Typesense Vector Store¶
Download Data¶
%pip install llama-index-embeddings-openai
%pip install llama-index-vector-stores-typesense
!mkdir -p 'data/paul_graham/'
!wget 'https://raw.githubusercontent.com/run-llama/llama_index/main/docs/docs/examples/data/paul_graham/paul_graham_essay.txt' -O 'data/paul_graham/paul_graham_essay.txt'
Load documents, build the VectorStoreIndex¶
# import logging
# import sys
# logging.basicConfig(stream=sys.stdout, level=logging.INFO)
# logging.getLogger().addHandler(logging.StreamHandler(stream=sys.stdout))
from llama_index.core import (
VectorStoreIndex,
SimpleDirectoryReader,
StorageContext,
)
from IPython.display import Markdown, display
# load documents
documents = SimpleDirectoryReader("./data/paul_graham/").load_data()
from llama_index.vector_stores.typesense import TypesenseVectorStore
from typesense import Client
typesense_client = Client(
{
"api_key": "xyz",
"nodes": [{"host": "localhost", "port": "8108", "protocol": "http"}],
"connection_timeout_seconds": 2,
}
)
typesense_vector_store = TypesenseVectorStore(typesense_client)
storage_context = StorageContext.from_defaults(
vector_store=typesense_vector_store
)
index = VectorStoreIndex.from_documents(
documents, storage_context=storage_context
)
Query Index¶
from llama_index.core import QueryBundle
from llama_index.embeddings.openai import OpenAIEmbedding
# By default, typesense vector store uses vector search.

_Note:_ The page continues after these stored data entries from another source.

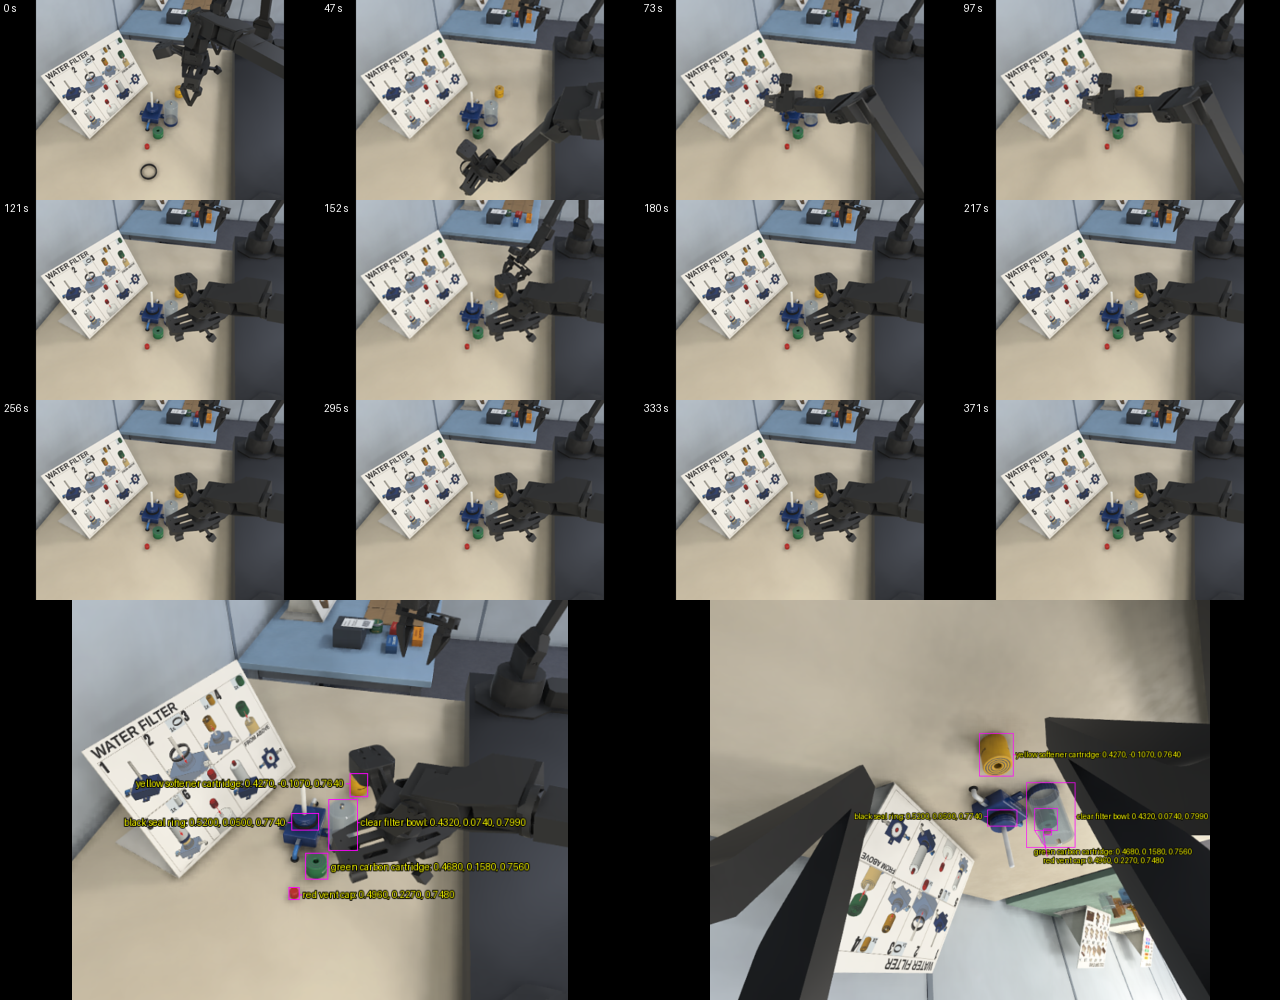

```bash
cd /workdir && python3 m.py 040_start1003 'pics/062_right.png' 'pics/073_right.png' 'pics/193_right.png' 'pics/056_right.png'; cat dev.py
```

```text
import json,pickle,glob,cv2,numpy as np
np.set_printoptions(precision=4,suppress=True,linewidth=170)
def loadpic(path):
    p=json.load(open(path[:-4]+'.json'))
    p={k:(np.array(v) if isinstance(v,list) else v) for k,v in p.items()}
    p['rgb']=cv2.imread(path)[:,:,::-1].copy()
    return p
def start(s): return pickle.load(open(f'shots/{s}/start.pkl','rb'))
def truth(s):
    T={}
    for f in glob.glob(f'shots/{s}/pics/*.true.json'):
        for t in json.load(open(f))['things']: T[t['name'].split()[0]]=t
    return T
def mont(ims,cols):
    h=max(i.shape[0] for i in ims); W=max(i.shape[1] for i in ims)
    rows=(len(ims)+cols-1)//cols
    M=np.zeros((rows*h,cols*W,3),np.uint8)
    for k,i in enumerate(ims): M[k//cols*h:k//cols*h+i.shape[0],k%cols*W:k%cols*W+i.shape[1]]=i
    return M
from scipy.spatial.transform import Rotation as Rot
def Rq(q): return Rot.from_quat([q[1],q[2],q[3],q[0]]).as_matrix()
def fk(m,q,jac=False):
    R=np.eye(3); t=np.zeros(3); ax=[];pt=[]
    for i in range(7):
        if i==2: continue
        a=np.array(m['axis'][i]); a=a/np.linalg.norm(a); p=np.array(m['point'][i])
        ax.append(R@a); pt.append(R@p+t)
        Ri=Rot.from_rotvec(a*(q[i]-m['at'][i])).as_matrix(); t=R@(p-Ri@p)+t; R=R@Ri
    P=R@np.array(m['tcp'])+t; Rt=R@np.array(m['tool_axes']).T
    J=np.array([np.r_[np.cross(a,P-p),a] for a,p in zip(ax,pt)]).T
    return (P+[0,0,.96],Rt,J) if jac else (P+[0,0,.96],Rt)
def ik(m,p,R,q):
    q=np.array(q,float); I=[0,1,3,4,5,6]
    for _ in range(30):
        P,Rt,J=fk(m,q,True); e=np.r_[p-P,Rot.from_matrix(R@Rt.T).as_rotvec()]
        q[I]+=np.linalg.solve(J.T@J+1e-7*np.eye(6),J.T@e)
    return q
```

You need to provide the embedding yourself.
query_str = "What did the author do growing up?"
embed_model = OpenAIEmbedding()
# You can also get the settings from the Settings object
from llama_index.core import Settings
# embed_model = Settings.embed_model
query_embedding = embed_model.get_agg_embedding_from_queries(query_str)
query_bundle = QueryBundle(query_str, embedding=query_embedding)
response = index.as_query_engine().query(query_bundle)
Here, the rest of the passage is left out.